Anna Schmitz an ihren Sohn Rudolf, 30. April 1935

Köln-Dellbrück, 30.4.35

Mein lieber Junge!

Ich habe gerade ein Stündchen Zeit, da will ich mit Dir ein bischen erzählen! H. Comb. hat meine Arbeit mitgenommen, und für morgen gibt es wegen des Feiertages keine Arbeit. Ich bin auch froh, ich habe die letzte Tage ordentlich geschafft. Sonntag habe ich sogar bis des Nachts um 1 Uhr genäht, weil ich bei T. Amelie kochen mußte, und Samstags hatte ich in Köln bei A.W. gebacken; ich konnte nicht gut absagen! Da bekam ich zweimal eilige Arbeit für 8 Uhr, da weißt Du Bescheid, bis 12 Uhr, 1 Uhr und morgens um 5 raus! Vorige Woche bekam ich 2,70 ausgezahlt, da war nichts zu tun! Bei Käppels war ich um 11 ½ Uhr fertig, es wurde nicht sehr viel gekocht. Geld habe ich noch nicht, ich denke morgen kommt Fr. K. Sie war Samstag hier, da war ich weg! Bei T. Am. war es ganz schön, viel Trubel! Sonst ist hier nichts Neues; alles im Geleise! Ich habe mir oft sehr großes Verlagen nach Dir. Ich vermisse Dich sehr. Ich bin aber froh, daß Du Dich gut schickst. Tu auch weiter Deine Pflicht, und vergiß dies nicht, was die Hauptsache ist und bleibt, komme es, wie es wolle. Morgen beginnt der schöne Maimonat, denke oft an die Maienkönigin. Ja, mein Junge, ich weiß, daß Du das tust! Und daß ich auch Deiner + Vater’s im Gebete gedenke, daß brauche ich Dir nicht zu sagen! Anders kann

Ich schreibe, wie Vater früher so oft schrieb!
BD? H.D.? [..]? D? (Das werde ich Dir noch erklären)

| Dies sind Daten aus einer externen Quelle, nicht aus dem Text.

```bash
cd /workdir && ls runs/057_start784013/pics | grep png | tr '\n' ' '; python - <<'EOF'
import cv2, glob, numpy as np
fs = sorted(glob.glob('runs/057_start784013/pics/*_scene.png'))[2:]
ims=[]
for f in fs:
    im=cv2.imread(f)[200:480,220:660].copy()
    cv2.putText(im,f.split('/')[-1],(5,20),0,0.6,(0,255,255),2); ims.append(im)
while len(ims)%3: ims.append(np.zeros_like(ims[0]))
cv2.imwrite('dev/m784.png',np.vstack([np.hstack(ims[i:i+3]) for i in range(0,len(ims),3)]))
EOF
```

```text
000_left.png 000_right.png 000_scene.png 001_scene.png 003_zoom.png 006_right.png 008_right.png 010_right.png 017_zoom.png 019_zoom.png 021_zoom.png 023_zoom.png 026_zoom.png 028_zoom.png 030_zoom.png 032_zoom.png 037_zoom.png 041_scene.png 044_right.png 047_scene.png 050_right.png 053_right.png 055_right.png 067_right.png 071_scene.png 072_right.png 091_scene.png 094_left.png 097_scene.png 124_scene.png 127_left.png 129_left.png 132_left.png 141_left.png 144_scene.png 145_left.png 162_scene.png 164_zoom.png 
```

ich ja jetzt nichts für Dich tun! Ich habe mich ja auch gefreut, daß Du bei der Reichswehr angenommen bist, es ist ja auch das Beste so! Die lange Trennung wird mir ja noch oft schwer werden; aber ich werde mich fügen! Was Vater wohl darüber denkt! Ich möchte es gerne wissen. –

Lieber Rudolf, ich habe das Gefühl, als ob Du Sonntag nach Hause kämst! Wie würde ich mich freuen!!! –

Wenn nicht, würde ich nach dort kommen, wenn Du Stadturlaub hast, also um dieselbe Zeit 3.12 an der Post! Ist es Dir recht, oder soll ich früher kommen? Darüber gibt mir bitte Nachricht! Wegen der Geburtsurkunden habe ich geschrieben. Ich habe eine + Du ja auch! Bliebe die von Oma + von m. Vater. Frage erst den Feldmeister, ob Du von D. Vater auch beibringen mußt! Oder ob es nicht nötig ist. Sprich offen mit ihm! Wenn Du sie haben mußt, schreibe an Vater und bitte ihn höflich darum! Sage ihm, daß Du Dich direkt an ihn gewandt hast, ohne lange das Vormundschaftsgericht in Anspruch zu nehmen! Das wäre ihm wohl auch lieber. Teile ihm dann auch D. Einstellung zum Militär mit, und die Waffe, zu der Du gezogen bist! – Wie geht’s Dir gesundheitlich bei dem unfreundlichen, kalten Wetter? Ich hoffe, daß alles in Ordnung ist! – Ich habe bei R. ein Paar Schuhe ausgesucht, 12,50, ich bringe sie Sonntag mit! Die billigen sind zu schlecht! Ich verkaufe die gelben Stiefel an Henselers in Mülheim, was sollen sie so lange stehen!

Nun Schluß, Georg kommt mit Arbeit, 8 Uhr f. Donnerstag, natürlich Silka[?]. Johanna kann mir fast nichts helfen!

Selbst ist der Mann! Alle lassen herzlich grüßen, bes. Hanni, sie wird so wild! Empfange recht, recht herzliche Grüße und eine lieben Kuß von
Deiner Dichliebenden Mutter.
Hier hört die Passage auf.